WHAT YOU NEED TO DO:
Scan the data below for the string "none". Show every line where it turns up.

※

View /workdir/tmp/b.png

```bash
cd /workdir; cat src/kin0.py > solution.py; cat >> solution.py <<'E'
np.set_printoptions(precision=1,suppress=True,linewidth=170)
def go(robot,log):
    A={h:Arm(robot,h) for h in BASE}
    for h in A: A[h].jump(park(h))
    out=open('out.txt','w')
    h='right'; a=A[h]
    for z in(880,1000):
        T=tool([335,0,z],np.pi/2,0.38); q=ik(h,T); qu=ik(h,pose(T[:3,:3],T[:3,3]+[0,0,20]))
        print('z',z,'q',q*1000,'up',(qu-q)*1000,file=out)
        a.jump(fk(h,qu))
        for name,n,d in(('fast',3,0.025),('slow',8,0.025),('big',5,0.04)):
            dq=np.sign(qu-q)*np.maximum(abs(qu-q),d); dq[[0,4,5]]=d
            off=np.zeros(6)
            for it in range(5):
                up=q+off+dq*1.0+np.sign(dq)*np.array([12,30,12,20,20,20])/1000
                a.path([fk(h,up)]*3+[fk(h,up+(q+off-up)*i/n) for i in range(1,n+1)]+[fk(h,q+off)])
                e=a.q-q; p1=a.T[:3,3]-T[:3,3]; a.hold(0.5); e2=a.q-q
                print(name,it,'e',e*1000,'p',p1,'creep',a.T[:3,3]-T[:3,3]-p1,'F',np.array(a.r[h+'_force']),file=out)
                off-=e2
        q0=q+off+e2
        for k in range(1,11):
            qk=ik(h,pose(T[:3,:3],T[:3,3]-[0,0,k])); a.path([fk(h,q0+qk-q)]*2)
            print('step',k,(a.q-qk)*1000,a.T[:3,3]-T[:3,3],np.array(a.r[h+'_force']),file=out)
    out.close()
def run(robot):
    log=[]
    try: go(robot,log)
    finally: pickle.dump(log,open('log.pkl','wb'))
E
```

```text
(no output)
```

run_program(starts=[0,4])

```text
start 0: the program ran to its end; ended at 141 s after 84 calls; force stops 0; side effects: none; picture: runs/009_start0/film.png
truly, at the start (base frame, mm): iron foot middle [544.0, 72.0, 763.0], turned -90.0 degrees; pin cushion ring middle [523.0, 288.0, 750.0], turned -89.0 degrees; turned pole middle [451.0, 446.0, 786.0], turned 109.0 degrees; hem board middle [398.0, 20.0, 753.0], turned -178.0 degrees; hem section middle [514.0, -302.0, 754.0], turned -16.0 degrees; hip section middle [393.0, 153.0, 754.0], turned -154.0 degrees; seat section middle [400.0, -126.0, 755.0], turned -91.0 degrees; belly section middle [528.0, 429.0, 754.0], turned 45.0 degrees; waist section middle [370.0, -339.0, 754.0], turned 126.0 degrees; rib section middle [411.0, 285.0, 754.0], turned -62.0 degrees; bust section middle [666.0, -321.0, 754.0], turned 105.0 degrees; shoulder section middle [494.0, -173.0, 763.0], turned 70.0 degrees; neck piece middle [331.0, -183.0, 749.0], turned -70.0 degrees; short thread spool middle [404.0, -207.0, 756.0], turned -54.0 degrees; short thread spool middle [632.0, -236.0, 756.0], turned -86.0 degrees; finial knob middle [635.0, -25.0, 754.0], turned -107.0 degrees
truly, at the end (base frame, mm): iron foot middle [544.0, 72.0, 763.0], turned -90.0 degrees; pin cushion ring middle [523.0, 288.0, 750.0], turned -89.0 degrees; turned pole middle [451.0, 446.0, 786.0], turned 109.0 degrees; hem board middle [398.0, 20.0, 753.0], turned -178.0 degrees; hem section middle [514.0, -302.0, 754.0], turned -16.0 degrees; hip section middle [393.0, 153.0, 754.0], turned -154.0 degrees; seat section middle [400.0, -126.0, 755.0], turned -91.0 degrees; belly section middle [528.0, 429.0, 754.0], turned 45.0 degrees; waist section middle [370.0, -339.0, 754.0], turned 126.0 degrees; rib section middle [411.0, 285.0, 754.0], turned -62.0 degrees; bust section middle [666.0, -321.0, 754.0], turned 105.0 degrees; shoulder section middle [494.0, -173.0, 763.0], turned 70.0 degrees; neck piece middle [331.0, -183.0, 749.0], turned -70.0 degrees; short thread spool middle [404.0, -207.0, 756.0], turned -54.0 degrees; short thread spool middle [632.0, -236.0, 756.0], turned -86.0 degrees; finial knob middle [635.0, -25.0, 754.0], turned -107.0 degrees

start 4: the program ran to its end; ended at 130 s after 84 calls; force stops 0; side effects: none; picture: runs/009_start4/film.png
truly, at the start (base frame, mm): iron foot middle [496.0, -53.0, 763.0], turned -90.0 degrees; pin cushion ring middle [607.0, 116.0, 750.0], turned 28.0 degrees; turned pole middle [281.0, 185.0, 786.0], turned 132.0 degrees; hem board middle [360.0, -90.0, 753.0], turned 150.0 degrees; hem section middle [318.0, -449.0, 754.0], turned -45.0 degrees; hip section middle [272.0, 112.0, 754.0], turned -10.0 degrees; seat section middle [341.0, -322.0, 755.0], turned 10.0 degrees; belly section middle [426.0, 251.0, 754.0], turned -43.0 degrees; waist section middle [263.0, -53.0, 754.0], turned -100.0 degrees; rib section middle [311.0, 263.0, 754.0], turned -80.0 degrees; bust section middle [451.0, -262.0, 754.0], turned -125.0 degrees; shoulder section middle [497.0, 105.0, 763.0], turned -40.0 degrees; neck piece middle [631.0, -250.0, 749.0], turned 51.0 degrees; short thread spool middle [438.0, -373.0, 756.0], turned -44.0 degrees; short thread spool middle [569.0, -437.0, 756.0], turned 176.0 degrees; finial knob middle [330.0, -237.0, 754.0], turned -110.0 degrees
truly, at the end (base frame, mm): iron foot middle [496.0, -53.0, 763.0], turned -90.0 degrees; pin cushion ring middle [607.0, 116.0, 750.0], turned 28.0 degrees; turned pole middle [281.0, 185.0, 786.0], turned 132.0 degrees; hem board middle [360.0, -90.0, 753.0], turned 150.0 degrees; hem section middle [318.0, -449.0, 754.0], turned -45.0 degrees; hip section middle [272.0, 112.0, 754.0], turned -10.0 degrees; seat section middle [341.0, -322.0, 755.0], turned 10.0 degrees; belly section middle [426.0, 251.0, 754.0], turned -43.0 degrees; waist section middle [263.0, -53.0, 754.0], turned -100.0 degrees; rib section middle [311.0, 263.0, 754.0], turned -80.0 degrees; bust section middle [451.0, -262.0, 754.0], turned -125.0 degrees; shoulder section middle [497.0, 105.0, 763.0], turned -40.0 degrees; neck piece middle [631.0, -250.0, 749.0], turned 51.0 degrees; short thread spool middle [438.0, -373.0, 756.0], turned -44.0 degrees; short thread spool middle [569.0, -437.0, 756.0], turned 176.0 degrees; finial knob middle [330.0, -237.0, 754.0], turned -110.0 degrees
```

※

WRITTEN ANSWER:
start 0: the program ran to its end; ended at 141 s after 84 calls; force stops 0; side effects: none; picture: runs/009_start0/film.png
start 4: the program ran to its end; ended at 130 s after 84 calls; force stops 0; side effects: none; picture: runs/009_start4/film.png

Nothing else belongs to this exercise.